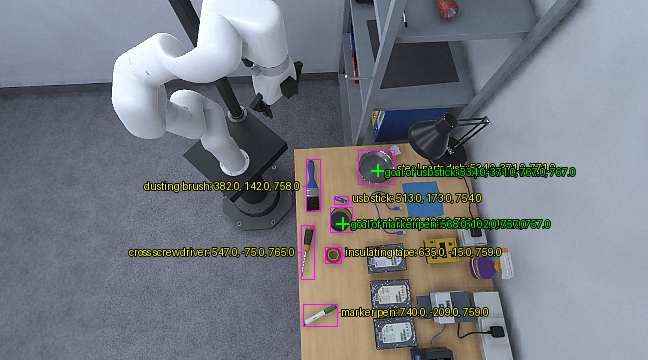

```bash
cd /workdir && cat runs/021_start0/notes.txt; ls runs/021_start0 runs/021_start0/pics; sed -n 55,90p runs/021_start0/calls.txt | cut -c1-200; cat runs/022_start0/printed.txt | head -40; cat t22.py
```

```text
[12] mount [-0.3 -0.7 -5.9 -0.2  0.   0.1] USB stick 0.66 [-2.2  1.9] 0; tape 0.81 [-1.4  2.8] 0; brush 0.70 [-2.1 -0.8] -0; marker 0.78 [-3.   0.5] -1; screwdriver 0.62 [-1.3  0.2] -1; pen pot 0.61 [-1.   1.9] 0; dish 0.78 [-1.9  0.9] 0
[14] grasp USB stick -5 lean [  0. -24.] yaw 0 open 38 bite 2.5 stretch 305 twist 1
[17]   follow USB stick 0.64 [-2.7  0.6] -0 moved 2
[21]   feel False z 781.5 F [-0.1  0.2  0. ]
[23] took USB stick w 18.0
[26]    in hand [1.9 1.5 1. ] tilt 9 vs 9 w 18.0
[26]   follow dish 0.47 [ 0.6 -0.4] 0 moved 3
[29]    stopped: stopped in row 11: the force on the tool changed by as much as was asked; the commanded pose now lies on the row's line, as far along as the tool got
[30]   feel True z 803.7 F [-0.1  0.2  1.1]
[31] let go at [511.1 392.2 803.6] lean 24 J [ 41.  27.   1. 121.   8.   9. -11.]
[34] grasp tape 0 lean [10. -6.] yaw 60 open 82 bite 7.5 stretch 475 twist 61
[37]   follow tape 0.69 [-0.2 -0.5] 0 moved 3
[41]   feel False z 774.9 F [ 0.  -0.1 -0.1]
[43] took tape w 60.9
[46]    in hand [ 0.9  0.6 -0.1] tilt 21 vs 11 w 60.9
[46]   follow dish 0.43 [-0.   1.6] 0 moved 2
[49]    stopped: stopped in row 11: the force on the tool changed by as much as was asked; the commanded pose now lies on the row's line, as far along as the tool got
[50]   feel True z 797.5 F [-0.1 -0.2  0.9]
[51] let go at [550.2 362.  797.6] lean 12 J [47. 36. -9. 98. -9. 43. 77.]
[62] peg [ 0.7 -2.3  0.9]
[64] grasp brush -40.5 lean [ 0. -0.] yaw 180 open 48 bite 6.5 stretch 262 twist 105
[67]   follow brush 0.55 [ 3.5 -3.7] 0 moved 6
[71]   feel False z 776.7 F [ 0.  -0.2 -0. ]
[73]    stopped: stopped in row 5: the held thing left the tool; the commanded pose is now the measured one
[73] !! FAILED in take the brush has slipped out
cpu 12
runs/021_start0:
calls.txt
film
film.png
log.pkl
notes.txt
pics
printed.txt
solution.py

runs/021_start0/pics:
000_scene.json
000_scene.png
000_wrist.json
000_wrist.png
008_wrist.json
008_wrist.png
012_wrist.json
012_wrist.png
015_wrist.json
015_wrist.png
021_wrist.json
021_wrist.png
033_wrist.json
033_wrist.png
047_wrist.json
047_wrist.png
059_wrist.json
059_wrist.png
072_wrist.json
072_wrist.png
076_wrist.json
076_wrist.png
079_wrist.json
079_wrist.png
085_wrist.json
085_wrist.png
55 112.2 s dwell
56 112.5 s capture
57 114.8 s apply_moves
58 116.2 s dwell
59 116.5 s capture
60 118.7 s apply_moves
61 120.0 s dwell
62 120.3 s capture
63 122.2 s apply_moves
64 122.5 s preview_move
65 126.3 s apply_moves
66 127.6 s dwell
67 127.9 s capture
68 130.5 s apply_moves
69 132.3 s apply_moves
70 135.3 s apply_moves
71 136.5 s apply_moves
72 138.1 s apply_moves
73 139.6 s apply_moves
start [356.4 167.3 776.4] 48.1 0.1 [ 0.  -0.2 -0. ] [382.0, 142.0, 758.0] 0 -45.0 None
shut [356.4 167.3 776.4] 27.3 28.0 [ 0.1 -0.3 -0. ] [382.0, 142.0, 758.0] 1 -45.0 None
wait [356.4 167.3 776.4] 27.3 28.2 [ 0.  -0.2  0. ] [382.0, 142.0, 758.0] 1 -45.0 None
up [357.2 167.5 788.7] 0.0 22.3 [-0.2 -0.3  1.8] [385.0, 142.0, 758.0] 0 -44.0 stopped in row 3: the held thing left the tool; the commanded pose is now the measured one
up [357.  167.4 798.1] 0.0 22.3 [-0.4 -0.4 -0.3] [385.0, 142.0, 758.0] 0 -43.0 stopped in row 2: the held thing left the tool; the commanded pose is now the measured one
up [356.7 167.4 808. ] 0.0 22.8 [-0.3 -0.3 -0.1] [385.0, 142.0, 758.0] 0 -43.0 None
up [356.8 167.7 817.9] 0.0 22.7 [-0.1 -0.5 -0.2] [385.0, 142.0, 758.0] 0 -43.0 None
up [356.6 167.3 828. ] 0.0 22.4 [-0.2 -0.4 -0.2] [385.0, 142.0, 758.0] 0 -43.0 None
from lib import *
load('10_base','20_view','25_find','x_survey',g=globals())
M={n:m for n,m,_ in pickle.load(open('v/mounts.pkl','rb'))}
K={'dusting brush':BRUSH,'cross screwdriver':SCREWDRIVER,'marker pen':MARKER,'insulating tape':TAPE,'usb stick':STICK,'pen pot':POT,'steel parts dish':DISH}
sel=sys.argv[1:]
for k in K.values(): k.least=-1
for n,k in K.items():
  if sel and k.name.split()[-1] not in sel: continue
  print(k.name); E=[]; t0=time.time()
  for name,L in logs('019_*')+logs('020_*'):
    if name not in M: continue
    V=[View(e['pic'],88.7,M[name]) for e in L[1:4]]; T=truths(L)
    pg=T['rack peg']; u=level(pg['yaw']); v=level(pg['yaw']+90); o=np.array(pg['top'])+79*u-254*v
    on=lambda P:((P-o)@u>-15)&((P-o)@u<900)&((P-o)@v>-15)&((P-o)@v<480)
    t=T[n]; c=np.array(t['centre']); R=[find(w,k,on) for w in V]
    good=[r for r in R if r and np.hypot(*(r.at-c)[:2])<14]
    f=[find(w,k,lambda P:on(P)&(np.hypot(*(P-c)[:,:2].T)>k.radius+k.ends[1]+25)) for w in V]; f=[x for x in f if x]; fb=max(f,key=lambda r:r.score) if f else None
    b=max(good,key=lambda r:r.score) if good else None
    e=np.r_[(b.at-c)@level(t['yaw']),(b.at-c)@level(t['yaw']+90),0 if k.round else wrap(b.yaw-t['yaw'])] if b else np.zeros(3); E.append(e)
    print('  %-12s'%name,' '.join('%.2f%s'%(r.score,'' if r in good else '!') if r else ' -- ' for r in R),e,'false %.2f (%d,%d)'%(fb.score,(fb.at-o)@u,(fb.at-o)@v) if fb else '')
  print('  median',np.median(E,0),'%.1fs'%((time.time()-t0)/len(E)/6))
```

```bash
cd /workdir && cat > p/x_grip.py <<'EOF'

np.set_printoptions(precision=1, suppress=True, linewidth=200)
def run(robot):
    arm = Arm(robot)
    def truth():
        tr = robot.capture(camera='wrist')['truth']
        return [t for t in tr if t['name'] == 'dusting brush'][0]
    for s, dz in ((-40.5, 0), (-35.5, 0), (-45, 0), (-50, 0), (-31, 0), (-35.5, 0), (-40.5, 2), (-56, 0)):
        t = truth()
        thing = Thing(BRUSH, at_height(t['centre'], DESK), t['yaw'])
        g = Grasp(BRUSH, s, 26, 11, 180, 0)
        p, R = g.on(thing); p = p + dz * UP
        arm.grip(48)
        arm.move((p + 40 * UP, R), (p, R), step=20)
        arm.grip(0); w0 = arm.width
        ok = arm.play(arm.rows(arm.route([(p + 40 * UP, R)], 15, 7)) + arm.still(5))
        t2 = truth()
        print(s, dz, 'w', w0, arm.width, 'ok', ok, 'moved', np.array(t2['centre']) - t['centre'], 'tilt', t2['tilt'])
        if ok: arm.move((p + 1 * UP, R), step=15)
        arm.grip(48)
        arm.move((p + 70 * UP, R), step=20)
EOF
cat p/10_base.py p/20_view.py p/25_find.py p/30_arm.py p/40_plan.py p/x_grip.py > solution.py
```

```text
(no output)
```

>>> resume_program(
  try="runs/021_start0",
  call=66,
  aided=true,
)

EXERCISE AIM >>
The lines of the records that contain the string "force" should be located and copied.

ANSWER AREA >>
[29]    stopped: stopped in row 11: the force on the tool changed by as much as was asked; the commanded pose now lies on the row's line, as far along as the tool got
[49]    stopped: stopped in row 11: the force on the tool changed by as much as was asked; the commanded pose now lies on the row's line, as far along as the tool got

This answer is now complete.